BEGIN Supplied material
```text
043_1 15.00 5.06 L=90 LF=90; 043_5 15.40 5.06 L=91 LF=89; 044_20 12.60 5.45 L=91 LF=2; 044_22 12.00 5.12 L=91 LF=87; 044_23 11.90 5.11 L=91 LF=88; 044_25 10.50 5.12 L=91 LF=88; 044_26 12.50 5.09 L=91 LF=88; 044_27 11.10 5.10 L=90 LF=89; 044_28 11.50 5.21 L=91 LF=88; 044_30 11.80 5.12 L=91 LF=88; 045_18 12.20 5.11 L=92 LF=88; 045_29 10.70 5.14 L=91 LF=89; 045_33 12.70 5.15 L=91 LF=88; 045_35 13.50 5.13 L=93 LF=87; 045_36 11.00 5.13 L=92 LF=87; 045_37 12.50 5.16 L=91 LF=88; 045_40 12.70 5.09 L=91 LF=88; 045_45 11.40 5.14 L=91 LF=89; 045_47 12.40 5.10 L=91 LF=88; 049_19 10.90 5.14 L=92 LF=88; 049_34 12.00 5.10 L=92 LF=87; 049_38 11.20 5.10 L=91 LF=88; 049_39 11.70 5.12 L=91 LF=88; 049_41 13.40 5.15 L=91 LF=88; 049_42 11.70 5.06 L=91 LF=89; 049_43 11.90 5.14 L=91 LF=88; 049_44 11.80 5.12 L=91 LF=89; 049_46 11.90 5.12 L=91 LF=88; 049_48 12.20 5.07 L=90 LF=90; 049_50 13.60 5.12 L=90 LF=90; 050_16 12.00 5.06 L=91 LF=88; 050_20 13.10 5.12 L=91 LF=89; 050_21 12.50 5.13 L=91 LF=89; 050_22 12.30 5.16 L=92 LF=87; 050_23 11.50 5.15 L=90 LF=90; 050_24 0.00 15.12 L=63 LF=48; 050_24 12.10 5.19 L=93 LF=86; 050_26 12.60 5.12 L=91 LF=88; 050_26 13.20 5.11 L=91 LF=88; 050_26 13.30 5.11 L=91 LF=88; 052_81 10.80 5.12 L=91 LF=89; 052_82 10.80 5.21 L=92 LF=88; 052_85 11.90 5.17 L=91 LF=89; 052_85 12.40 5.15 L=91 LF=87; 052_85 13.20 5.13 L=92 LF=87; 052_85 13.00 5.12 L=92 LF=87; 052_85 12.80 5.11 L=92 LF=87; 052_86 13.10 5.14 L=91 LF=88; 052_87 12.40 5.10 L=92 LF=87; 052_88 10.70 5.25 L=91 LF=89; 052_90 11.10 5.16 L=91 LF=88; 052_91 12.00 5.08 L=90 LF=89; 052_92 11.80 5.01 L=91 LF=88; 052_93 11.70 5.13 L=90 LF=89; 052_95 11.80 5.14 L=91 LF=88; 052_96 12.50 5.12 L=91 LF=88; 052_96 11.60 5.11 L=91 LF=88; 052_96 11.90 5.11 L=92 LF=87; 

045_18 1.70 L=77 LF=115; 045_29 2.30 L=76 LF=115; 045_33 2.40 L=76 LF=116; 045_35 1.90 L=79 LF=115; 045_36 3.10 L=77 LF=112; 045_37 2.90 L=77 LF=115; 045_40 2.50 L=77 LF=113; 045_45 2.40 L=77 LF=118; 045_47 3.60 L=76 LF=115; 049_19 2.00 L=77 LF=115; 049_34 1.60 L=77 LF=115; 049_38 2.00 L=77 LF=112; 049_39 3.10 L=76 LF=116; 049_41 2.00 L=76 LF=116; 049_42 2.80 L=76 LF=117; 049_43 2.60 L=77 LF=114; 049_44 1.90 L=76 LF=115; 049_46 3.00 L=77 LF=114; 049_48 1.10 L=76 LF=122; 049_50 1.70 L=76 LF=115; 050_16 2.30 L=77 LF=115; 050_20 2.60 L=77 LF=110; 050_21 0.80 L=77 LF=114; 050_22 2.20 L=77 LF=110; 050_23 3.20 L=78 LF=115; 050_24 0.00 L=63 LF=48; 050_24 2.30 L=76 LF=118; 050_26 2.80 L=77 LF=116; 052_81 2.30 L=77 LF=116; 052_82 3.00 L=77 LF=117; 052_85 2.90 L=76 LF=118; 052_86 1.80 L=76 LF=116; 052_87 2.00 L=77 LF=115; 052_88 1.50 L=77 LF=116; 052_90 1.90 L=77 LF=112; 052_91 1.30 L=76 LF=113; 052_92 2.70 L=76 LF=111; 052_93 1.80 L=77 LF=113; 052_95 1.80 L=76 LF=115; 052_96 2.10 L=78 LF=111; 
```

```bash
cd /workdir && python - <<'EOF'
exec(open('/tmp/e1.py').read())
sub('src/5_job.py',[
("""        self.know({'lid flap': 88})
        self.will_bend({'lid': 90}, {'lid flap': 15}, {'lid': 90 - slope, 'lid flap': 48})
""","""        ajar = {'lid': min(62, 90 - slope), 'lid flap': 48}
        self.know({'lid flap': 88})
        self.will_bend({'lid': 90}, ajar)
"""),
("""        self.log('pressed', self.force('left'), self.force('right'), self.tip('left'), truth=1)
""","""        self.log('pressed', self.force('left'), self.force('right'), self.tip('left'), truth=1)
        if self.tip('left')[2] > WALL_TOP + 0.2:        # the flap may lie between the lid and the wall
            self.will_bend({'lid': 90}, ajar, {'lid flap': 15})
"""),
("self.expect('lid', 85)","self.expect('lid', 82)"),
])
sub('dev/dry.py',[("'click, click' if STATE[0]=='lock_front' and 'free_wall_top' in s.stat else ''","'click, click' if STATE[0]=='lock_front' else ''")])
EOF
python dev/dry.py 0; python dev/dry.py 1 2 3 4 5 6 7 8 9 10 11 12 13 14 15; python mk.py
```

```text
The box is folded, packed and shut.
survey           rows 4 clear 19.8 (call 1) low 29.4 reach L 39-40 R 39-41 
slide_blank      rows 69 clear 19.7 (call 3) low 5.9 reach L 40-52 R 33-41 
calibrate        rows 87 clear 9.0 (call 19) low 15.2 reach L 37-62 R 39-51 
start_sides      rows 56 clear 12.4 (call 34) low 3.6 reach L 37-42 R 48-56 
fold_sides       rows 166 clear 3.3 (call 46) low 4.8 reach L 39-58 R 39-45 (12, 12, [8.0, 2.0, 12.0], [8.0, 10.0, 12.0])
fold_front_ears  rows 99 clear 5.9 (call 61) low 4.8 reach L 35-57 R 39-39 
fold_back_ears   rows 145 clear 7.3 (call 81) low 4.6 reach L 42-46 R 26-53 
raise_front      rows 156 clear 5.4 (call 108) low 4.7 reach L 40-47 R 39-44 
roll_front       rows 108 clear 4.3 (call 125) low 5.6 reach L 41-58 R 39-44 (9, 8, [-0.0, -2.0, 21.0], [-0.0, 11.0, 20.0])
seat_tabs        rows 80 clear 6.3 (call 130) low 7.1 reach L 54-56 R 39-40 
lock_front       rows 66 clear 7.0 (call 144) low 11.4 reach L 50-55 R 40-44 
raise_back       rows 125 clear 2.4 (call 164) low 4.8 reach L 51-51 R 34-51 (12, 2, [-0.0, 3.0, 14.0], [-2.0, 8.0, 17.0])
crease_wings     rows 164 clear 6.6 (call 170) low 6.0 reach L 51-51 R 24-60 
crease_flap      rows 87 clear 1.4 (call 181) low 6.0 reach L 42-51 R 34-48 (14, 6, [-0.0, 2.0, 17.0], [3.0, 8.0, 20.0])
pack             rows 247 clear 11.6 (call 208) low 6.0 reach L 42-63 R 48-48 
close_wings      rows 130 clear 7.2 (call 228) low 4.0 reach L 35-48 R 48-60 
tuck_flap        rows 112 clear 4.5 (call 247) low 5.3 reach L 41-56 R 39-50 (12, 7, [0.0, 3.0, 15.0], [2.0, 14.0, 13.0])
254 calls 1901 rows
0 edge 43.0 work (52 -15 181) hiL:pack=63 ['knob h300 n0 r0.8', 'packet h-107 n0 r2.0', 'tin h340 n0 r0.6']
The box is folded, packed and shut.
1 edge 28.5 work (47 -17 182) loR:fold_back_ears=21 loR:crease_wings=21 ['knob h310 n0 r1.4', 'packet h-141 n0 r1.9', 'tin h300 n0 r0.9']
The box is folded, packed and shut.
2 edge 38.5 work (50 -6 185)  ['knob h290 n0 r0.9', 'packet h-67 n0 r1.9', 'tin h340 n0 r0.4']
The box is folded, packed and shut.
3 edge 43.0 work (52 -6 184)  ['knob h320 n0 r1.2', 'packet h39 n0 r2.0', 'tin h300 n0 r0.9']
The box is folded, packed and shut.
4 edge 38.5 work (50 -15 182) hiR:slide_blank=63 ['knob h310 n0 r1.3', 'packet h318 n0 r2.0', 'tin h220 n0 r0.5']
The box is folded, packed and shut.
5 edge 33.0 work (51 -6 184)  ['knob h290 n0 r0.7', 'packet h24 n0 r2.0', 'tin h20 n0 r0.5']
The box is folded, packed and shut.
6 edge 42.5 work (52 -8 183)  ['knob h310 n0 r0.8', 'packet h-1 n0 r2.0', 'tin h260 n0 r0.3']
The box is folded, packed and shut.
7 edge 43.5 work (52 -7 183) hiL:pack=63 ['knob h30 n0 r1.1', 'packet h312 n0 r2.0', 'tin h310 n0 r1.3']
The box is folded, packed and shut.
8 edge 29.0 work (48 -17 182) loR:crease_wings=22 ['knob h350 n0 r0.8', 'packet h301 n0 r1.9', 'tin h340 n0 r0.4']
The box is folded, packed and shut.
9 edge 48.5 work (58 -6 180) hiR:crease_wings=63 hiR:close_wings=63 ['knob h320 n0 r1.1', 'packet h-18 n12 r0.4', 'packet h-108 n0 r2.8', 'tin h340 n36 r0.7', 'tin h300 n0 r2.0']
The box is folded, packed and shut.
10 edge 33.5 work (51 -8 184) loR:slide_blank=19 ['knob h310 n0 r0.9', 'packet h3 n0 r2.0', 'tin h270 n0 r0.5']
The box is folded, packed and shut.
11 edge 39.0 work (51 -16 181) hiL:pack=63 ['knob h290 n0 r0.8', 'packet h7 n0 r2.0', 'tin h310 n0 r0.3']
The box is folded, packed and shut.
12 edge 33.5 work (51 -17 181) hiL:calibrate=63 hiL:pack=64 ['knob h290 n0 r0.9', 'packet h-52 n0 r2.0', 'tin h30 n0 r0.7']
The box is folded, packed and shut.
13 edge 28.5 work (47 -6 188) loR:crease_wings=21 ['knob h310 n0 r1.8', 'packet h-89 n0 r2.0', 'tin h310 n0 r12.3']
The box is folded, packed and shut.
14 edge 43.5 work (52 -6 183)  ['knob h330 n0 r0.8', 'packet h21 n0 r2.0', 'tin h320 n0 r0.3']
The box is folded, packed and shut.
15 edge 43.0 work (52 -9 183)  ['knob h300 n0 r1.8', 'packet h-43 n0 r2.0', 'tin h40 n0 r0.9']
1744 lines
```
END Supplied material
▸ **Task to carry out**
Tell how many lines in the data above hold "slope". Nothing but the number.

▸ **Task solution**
2